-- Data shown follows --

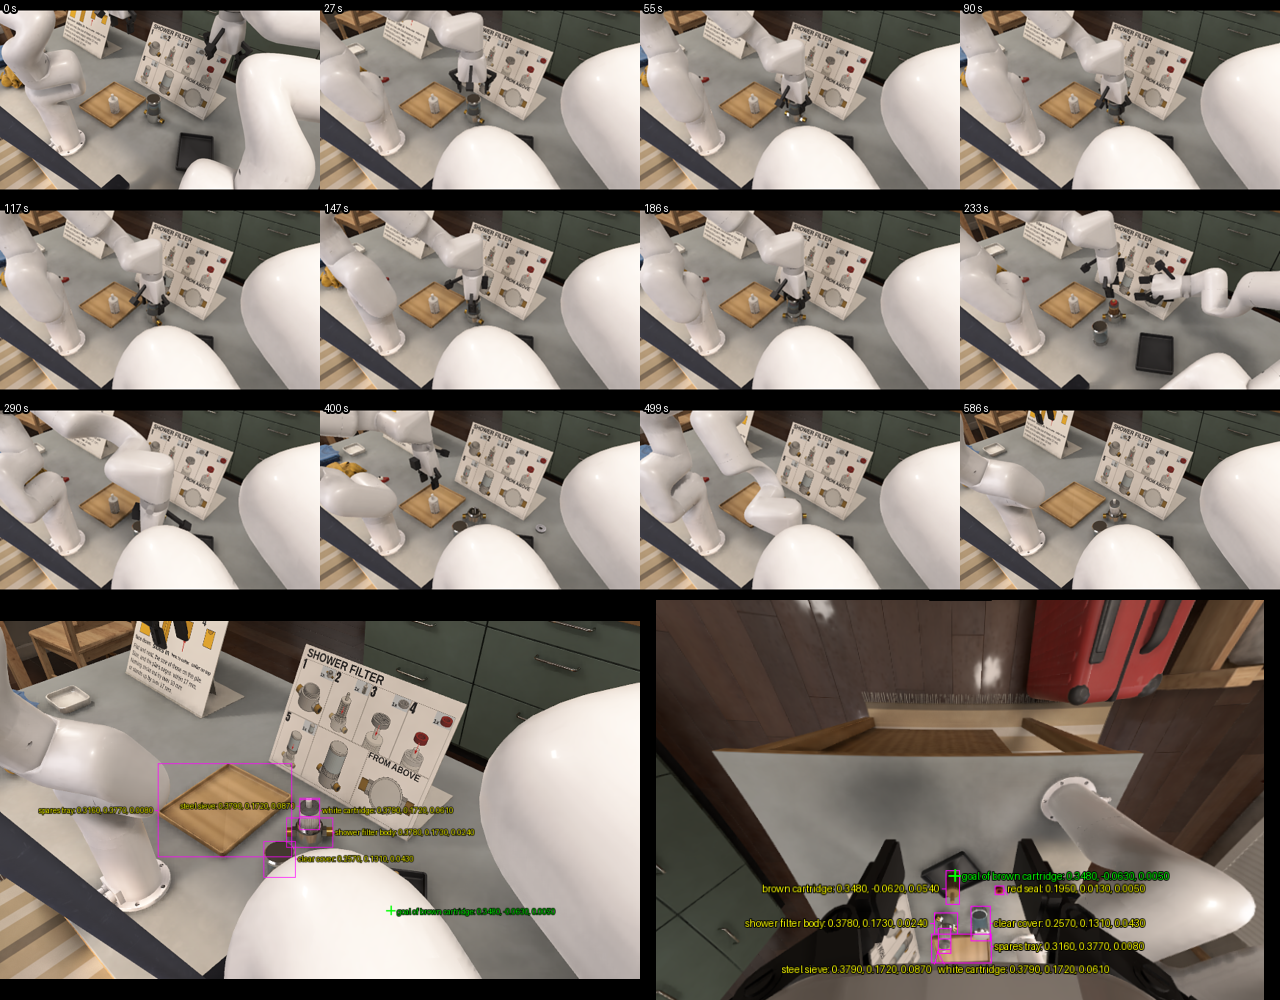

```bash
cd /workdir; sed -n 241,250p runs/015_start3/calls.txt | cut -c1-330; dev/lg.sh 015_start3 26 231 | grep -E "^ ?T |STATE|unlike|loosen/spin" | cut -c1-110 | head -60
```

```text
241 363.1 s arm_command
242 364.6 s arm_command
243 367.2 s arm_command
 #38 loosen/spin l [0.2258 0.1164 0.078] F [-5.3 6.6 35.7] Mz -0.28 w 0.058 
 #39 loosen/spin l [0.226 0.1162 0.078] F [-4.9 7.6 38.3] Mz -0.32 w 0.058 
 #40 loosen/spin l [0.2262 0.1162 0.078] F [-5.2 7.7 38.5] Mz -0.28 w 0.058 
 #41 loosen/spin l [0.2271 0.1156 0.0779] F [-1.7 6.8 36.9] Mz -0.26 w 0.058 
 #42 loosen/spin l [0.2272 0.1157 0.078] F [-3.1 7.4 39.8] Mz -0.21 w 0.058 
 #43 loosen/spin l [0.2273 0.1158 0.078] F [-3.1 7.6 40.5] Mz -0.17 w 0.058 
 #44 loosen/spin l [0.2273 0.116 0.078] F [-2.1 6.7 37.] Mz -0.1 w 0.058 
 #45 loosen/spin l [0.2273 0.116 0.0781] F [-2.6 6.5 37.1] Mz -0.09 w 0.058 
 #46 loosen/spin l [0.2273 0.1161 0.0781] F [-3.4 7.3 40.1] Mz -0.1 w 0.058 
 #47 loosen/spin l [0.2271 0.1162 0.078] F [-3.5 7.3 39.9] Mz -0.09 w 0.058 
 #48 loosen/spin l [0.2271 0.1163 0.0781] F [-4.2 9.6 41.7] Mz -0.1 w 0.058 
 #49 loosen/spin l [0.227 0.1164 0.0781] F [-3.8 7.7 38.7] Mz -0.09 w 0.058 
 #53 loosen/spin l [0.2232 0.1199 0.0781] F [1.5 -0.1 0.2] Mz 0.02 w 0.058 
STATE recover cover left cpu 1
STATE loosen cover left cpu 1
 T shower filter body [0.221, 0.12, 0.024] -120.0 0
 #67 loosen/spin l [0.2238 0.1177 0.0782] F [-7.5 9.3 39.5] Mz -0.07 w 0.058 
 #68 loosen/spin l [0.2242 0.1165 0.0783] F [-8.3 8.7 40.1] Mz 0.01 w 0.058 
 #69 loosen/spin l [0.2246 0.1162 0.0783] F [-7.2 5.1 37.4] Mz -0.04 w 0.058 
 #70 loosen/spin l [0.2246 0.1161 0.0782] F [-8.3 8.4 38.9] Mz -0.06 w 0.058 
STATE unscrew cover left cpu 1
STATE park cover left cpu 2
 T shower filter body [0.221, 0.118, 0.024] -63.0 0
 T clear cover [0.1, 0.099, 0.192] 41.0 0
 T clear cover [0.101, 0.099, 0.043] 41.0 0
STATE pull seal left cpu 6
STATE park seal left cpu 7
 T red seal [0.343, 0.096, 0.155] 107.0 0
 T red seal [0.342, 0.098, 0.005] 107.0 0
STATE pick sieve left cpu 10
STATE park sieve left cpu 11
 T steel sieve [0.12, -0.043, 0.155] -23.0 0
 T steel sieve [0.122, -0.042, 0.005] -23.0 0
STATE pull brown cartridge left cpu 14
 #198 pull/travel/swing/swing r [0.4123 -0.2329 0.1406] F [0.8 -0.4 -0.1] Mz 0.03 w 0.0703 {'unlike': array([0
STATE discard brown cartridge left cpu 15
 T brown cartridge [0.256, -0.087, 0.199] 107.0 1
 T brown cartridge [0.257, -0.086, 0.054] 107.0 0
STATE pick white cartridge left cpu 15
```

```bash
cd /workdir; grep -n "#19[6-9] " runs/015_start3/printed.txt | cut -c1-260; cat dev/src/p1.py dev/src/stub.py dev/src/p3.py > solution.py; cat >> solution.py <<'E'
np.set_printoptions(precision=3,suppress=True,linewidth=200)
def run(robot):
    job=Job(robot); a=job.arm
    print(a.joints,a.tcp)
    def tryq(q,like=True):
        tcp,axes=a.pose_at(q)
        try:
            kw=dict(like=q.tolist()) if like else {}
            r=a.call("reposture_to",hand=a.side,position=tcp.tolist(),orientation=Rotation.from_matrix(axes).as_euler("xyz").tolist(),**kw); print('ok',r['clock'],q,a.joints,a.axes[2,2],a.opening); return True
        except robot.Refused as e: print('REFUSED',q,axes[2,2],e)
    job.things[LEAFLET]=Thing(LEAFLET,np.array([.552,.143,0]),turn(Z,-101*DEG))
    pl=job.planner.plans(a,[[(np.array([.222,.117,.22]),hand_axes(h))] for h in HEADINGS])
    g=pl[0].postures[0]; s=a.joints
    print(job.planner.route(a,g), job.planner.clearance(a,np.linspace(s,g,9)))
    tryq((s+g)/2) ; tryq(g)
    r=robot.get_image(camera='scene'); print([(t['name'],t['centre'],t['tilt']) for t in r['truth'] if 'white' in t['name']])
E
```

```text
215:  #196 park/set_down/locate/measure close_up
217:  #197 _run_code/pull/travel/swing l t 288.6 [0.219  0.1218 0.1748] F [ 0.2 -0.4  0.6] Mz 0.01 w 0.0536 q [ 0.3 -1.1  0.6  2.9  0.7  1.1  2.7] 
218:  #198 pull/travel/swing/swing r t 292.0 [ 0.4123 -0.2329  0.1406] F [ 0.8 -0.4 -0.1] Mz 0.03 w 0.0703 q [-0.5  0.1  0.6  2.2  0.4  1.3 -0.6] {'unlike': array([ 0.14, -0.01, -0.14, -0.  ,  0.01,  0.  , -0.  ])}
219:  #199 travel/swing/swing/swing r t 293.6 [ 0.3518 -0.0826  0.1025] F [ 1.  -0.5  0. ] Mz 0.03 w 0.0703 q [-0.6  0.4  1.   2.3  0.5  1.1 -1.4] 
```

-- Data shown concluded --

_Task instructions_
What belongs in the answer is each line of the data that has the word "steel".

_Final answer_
 T steel sieve [0.12, -0.043, 0.155] -23.0 0
 T steel sieve [0.122, -0.042, 0.005] -23.0 0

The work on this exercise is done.